Par Jacques Attali, écrivain

Article paru dans l'Express du 28/06/2004

 

Ceux qui, dans le christianisme ou l'islam, n'acceptent pas la dette à l'égard du judaïsme cherchent à le détruire. Chacun a fait, au moins une fois dans sa vie, l'expérience pénible de voir quelqu'un qui lui devait de la reconnaissance prendre le premier prétexte venu pour se fâcher, au moins pour se prouver à lui-même que l'autre n'est pour rien dans sa réussite. Cette ingratitude, fort humaine, est à mon sens à l'origine de l'antisémitisme et explique sa résurgence "alarmante", comme vient de le dire le secrétaire général des Nations unies, Kofi Annan, ajoutant que "cette fois, le monde n'a pas le droit de garder le silence" et concluant que la recherche "d'une solution juste pour les Palestiniens n'empêche pas de devoir fermement désavouer tous ceux qui utilisent cette cause pour inciter à la haine contre les juifs, que ce soit en Israël ou ailleurs".

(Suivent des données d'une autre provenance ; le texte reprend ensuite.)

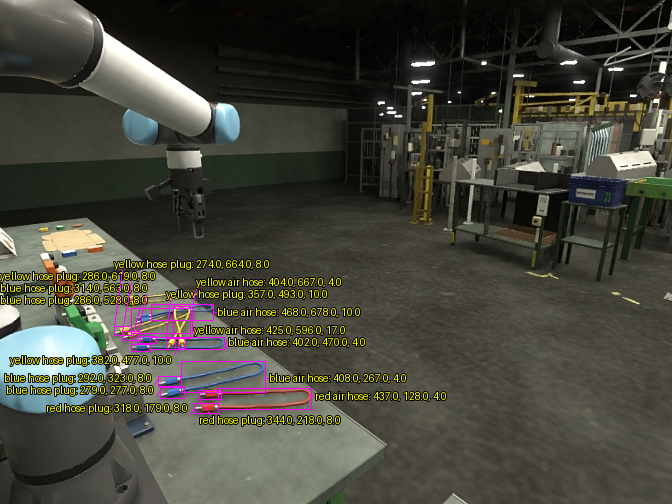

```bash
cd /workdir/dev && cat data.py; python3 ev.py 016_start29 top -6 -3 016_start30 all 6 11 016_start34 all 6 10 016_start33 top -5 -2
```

L'antisémitisme n'est pas un racisme comme les autres. Il ne se résume pas à une méfiance à l'égard des différences, à une répulsion envers l'étranger ou à une importation du conflit du Moyen-Orient. Il renvoie à quelque chose de très spécifique, qu'il convient d'affronter de face. Certains trouvent encore intolérable d'admettre que le peuple juif se soit trouvé, à trois reprises, plus ou moins volontairement, un élément essentiel au patrimoine de l'humanité: le monothéisme, le marché et les lieux saints. Car il n'est pas faux de dire, même si c'est schématique, que les juifs ont été mis en situation d'avoir à prêter aux deux autres monothéismes, et à les partager avec eux, leur dieu, leur argent et leurs lieux saints.

 

Et comme la meilleure façon de ne pas rembourser un créancier, c'est de le diaboliser et de l'éliminer, ceux qui, dans le christianisme et l'islam, n'acceptent toujours pas cette dette à l'égard du judaïsme, se sont, à intervalles réguliers, acharnés à le détruire, attendant pour recommencer que le souvenir de l'élimination précédente se soit estompé.

 

C'est le cas aujourd'hui. Soixante ans après la Shoah, il redevient possible pour l'un des plus grands philosophes chrétiens français, René Girard, d'expliquer dans la presse française tout le bien qu'il pense de la version antisémite de la Passion donnée par le film de Mel Gibson. Il devient possible pour des hommes politiques français de dire en privé (et de démentir en public) que l'Etat d'Israël n'a pas de légitimité historique. Il devient possible de banaliser la collaboration. Il devient possible, lors de l'anniversaire du Débarquement, d'embrasser des anciens combattants allemands portant le même uniforme que ceux qui, à la même minute, faisaient fonctionner les chambres à gaz. Il devient possible de mêler dans un même discours confus une opposition à Bush et à Sharon avec un antisionisme et un antisémitisme global, devenus la réponse mythique à toutes les humiliations.

 

L'ingratitude conduit les membres d'une collectivité à ne plus se rendre service les uns aux autres: pourquoi aider son prochain si c'est pour attirer sa haine? Et, comme une société où personne ne rend service à l'autre est condamnée à la barbarie, la gratitude est la condition de la survie des sociétés. Tel est, par son martyre, le quatrième apport du peuple juif à l'histoire des civilisations.